Ce succès n’est pas sans bémol. Un léger arrière-goût, plus prononcé dans les préparations peu sucrées, peut surprendre les palais novices. Un rinçage minutieux, l’ajout d’épices (cannelle, vanille, cardamome), et le mariage avec des produits bruts intenses (chocolat noir, praliné, fruits secs grillés) permettent d'adoucir cette note végétale résiduelle. On notera aussi qu’un dessert de pois chiche bien mené n’est pas une pâtisserie light : on parle bien ici de gourmandise intelligente, nourrissante, non d’aliment-minceur magique.

Une autre subtilité, technique cette fois : l’aquafaba réclame une cuisson sans additif, et de préférence une concentration assez élevée. L’eau de cuisson maison, épaissie en réduisant le volume, fait souvent merveille pour obtenir de belles mousses, mais il faut parfois rater trois essais avant de trouver la bonne consistance. La pâtisserie sans œuf n’est pas une science exacte, même si elle s’en rapproche, à force de tâtonnements gourmands.

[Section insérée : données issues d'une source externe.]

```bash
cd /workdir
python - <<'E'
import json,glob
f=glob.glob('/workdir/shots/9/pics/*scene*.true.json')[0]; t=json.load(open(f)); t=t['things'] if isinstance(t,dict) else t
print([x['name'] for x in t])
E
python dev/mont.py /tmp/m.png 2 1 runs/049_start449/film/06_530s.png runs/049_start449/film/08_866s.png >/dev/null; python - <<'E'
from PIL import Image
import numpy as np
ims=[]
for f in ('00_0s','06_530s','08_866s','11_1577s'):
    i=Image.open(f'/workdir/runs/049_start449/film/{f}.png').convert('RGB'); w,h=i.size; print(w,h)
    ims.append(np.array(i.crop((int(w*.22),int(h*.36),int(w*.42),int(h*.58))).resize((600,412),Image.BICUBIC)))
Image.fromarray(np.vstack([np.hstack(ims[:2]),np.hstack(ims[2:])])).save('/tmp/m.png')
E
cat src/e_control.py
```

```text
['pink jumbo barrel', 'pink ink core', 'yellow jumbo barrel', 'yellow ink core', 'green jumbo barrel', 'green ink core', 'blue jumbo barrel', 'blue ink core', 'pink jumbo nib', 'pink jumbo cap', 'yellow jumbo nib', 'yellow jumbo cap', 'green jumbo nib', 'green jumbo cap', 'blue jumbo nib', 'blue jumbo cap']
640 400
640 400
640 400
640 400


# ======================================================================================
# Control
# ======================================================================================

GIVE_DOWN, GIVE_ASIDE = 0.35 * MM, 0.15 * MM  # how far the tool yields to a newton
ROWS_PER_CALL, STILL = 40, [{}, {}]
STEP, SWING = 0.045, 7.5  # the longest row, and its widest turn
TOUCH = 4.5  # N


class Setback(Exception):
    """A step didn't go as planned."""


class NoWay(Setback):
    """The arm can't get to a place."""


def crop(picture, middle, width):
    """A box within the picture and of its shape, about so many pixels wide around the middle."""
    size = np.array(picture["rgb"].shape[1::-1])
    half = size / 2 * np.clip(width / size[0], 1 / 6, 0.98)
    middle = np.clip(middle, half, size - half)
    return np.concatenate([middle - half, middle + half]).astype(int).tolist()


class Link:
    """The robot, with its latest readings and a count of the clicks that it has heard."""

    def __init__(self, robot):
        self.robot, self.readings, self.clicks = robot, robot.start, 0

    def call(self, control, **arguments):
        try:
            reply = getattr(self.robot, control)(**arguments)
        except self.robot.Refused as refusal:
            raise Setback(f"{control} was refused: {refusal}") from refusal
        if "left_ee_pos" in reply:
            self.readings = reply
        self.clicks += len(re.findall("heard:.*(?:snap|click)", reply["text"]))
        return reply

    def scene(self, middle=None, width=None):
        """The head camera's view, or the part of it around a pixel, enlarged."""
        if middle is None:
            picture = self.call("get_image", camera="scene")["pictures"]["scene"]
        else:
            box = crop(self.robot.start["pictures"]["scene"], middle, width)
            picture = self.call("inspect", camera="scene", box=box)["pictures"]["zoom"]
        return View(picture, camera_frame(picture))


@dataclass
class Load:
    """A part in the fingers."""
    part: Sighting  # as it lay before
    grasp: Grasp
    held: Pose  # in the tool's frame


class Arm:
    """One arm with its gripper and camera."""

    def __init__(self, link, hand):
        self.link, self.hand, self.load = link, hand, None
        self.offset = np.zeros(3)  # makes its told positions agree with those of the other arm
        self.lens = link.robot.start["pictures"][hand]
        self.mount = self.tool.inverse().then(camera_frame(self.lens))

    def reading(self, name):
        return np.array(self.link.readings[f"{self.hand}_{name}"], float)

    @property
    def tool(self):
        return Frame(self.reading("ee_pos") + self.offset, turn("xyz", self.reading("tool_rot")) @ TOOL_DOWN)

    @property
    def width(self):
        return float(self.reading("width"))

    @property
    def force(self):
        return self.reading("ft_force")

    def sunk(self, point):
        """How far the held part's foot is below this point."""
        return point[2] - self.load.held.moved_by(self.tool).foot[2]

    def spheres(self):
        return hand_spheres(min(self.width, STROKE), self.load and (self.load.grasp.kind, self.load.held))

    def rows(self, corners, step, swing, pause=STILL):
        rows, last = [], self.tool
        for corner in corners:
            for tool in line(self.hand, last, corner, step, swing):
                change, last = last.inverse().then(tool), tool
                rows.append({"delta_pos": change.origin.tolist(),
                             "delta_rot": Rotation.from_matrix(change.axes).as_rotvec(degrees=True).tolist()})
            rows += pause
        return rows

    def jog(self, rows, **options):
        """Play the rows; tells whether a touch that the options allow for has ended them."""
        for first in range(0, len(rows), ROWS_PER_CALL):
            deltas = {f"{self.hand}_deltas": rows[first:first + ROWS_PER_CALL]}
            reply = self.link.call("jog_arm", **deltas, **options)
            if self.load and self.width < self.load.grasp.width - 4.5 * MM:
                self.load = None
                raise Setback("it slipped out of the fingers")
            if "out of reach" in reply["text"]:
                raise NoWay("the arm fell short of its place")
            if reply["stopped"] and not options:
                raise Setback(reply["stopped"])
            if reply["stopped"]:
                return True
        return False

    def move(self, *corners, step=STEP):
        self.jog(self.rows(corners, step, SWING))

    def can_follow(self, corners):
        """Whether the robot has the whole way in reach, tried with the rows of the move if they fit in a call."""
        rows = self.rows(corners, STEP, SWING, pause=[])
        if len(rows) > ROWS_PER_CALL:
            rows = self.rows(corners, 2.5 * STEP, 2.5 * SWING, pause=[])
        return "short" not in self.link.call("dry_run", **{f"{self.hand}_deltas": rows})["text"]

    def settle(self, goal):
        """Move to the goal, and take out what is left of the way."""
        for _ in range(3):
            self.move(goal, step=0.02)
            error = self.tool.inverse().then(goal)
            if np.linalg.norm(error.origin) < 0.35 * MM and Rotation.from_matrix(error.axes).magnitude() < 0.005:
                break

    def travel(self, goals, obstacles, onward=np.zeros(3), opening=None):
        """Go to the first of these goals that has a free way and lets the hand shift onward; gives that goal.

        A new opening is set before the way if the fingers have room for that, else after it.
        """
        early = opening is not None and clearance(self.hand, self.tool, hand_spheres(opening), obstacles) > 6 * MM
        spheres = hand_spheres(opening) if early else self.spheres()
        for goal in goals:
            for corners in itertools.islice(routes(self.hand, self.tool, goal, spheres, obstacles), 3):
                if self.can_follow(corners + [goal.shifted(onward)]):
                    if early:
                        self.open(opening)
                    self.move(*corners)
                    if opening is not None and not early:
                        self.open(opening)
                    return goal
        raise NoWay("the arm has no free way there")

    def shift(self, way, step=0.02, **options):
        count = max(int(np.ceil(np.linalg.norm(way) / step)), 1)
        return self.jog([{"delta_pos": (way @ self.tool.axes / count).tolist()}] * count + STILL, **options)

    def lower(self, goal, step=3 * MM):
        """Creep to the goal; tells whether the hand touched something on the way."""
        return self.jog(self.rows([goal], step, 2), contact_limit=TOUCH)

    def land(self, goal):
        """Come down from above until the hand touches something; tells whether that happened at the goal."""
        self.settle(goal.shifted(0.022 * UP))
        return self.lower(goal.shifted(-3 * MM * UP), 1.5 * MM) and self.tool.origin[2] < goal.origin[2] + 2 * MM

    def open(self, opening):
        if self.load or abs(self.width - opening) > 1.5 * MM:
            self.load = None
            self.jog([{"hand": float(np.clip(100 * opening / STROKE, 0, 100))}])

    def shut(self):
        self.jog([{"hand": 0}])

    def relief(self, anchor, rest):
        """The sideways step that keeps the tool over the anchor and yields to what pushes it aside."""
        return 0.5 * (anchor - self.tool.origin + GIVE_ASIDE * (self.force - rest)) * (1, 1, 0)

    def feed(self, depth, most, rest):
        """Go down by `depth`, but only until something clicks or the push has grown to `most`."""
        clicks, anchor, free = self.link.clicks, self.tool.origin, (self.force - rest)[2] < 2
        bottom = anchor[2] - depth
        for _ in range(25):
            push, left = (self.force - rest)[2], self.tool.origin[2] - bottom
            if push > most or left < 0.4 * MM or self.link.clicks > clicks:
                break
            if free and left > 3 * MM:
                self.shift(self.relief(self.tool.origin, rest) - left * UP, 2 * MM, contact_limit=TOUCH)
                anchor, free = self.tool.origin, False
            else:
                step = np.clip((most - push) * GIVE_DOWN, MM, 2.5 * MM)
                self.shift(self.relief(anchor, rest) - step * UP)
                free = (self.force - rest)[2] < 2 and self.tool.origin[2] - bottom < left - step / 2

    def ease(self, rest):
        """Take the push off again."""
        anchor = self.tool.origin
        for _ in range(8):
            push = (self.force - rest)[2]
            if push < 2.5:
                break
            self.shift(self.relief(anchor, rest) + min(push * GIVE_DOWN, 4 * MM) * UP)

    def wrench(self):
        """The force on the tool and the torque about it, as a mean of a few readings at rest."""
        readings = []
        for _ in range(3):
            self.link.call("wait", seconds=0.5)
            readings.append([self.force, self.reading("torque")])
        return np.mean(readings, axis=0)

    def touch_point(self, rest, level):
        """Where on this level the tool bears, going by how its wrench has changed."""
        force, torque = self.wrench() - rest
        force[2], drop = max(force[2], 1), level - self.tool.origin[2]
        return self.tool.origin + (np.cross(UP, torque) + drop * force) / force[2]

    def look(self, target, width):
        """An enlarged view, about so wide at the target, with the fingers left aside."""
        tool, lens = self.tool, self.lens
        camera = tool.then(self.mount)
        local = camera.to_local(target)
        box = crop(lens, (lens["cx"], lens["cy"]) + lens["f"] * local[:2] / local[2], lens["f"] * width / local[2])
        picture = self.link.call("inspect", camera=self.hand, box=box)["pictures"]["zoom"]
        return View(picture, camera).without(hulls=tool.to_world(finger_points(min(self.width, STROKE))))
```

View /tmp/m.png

Le pois chiche, c’est la promesse tenue d’une gourmandise futée, sensorielle et accessible, qui brouille les lignes entre sucré et salé, tradition et innovation. Il s’adresse autant aux allergiques (œufs, lait), qu’aux curieux du végétal, qu’aux cordons-bleus épris de dépaysement doux. Une anecdote, pour la route : l’aquafaba a été propulsé sur le devant de la scène en 2015, lorsque le musicien américain Goose Wohlt a partagé ses premiers essais de meringues végétaliennes sur un forum – depuis, la petite mousse monte et ne retombe plus.

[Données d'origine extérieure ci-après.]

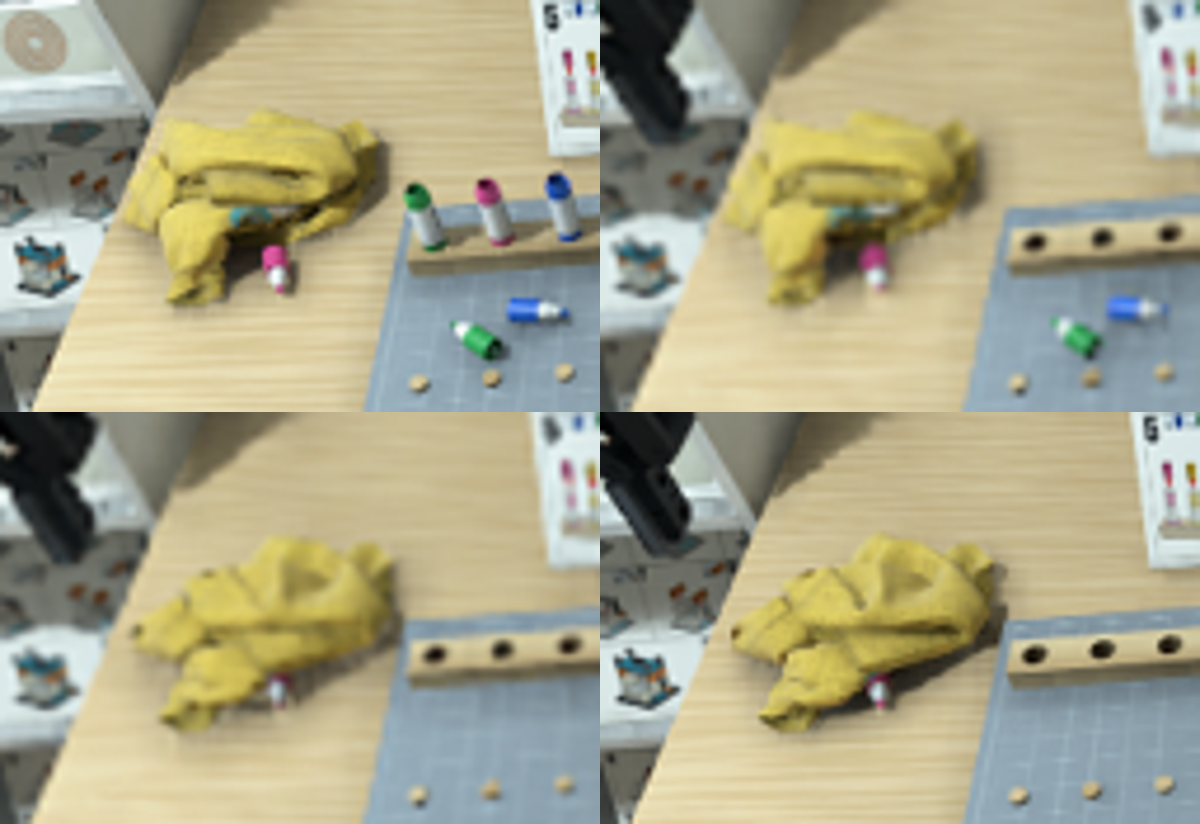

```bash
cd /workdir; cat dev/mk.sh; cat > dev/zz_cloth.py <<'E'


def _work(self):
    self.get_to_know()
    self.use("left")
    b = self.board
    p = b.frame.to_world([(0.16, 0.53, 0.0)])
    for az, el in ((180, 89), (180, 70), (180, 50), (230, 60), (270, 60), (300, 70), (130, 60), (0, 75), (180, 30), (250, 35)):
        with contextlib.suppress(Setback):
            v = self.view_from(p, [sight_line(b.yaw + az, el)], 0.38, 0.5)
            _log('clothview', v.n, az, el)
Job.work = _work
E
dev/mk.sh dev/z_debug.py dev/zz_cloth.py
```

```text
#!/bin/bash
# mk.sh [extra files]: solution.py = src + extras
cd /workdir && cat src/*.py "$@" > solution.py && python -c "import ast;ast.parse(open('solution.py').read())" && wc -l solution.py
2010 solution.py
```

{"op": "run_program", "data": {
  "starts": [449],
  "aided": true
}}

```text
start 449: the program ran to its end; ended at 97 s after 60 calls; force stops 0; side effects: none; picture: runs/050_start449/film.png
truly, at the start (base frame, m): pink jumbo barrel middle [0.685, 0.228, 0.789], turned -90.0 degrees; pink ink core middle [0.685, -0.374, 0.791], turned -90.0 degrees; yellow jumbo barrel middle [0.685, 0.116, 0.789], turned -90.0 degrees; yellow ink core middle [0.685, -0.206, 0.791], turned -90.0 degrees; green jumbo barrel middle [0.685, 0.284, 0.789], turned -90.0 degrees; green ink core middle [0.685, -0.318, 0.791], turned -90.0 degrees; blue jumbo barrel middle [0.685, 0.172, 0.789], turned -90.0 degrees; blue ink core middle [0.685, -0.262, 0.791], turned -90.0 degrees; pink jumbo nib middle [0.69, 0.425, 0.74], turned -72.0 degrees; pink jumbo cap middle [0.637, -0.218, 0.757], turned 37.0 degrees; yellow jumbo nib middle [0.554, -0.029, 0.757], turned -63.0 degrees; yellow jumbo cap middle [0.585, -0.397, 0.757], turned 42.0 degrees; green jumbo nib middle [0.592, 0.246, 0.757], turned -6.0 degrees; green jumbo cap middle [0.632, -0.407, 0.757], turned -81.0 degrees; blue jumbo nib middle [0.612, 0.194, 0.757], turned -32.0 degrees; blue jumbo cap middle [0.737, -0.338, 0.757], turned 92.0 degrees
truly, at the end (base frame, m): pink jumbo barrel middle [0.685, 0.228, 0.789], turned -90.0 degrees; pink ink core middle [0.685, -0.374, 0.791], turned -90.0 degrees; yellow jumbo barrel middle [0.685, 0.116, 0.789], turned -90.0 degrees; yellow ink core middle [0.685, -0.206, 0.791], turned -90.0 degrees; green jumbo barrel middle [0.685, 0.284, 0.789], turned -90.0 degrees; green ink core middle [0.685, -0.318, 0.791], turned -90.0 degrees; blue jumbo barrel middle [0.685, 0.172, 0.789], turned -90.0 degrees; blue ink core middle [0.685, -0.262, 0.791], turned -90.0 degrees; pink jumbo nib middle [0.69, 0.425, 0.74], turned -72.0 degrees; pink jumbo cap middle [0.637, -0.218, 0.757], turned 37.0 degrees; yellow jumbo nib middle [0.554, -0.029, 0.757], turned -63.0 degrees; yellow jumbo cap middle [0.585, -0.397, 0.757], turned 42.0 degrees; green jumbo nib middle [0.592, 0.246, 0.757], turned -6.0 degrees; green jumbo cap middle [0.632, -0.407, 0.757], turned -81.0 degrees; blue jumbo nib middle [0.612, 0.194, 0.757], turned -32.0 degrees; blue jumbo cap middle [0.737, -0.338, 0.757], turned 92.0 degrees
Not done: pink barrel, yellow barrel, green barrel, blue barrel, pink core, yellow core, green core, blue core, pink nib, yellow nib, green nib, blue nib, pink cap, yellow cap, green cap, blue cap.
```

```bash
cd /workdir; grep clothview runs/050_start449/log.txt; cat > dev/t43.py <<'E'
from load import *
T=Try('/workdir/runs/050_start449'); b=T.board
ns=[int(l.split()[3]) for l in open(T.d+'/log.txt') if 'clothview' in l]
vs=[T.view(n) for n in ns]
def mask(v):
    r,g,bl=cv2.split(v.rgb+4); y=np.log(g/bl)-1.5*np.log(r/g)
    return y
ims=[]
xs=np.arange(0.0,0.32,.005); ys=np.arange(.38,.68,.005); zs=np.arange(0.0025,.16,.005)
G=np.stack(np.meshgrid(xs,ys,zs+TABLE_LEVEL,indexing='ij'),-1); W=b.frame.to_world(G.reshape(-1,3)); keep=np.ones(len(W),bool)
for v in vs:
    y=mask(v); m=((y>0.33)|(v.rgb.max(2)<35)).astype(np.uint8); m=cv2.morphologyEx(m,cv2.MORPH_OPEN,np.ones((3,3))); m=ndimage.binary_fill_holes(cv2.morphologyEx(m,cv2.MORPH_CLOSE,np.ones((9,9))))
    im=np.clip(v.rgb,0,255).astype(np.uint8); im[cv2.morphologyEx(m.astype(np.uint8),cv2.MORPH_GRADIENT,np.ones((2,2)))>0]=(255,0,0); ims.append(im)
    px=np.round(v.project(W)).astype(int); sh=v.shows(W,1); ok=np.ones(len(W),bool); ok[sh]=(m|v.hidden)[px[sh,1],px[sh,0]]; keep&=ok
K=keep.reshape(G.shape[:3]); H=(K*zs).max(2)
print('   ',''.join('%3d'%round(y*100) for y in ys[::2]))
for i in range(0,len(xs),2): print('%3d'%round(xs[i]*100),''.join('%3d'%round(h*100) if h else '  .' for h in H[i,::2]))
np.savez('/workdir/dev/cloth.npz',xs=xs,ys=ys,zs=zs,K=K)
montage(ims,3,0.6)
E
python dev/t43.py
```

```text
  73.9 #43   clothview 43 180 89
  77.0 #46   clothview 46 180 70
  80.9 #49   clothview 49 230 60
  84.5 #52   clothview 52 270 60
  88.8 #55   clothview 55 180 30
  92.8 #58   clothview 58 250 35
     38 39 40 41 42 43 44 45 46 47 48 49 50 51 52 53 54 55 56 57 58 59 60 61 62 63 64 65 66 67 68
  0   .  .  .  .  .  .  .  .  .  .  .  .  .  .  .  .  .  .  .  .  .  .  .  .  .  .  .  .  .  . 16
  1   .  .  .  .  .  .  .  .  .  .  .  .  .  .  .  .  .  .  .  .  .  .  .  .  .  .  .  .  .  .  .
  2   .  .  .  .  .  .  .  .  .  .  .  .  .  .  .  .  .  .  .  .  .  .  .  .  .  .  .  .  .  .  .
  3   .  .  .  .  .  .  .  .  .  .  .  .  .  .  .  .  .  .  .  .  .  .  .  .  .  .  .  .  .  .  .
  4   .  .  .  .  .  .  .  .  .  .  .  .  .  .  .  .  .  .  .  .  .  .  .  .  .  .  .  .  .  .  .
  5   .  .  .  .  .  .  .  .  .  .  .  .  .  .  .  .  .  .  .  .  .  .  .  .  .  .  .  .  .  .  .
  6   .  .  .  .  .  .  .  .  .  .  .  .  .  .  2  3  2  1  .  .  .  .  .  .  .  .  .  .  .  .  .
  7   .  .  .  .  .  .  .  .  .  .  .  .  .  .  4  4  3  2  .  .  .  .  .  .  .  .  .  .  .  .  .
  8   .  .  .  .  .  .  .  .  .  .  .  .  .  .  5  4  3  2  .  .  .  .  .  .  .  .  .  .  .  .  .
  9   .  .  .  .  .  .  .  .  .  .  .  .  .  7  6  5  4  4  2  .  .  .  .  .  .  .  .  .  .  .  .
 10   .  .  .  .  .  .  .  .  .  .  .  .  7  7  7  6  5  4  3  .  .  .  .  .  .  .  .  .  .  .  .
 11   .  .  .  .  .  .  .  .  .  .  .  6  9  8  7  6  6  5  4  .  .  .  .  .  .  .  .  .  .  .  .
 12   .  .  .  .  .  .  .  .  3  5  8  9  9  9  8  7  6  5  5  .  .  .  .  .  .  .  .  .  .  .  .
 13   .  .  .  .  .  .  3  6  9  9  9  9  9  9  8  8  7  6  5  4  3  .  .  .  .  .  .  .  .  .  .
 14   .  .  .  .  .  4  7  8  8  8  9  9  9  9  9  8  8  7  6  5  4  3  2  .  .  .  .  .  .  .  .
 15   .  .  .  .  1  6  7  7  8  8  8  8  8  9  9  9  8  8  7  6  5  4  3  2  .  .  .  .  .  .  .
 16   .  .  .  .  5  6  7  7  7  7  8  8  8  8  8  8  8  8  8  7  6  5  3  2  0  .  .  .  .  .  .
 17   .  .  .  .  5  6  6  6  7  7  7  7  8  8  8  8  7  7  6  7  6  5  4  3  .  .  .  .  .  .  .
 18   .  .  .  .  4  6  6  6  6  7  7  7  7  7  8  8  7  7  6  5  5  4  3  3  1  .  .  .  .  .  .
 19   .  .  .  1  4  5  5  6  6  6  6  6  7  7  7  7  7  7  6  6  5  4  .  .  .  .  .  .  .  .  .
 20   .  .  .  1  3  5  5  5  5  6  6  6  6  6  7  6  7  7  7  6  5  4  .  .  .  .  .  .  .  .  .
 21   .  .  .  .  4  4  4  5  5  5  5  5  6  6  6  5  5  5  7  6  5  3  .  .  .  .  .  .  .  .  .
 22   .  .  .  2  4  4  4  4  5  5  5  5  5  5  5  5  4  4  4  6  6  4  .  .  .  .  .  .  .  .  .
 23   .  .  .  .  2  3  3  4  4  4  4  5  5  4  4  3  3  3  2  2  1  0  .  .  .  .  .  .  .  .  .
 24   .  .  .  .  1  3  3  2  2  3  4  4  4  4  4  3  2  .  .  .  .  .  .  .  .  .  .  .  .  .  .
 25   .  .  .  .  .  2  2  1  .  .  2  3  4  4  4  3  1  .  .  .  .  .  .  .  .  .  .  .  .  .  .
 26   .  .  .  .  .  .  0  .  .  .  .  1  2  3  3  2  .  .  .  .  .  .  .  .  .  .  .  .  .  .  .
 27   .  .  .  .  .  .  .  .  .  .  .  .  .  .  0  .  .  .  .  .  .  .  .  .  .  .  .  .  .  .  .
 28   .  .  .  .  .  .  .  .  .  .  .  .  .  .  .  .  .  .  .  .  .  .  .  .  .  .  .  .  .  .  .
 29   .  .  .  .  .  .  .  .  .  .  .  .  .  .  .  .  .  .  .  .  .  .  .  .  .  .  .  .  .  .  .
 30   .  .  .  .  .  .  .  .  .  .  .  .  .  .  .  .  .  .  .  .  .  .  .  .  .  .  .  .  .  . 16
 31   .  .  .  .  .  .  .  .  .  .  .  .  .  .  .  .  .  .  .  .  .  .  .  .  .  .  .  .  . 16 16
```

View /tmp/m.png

Face à ce succès modeste mais croissant, la question émerge : demain, quel autre aliment improbable viendra-t-il s’inviter sur la scène des desserts malins ? L’innovation culinaire puise volontiers dans les fonds de placard étiquetés salés, et chaque fournée réserve encore bien des surprises. L’imagination n’a pas fini de jouer à cache-cache dans nos bocaux.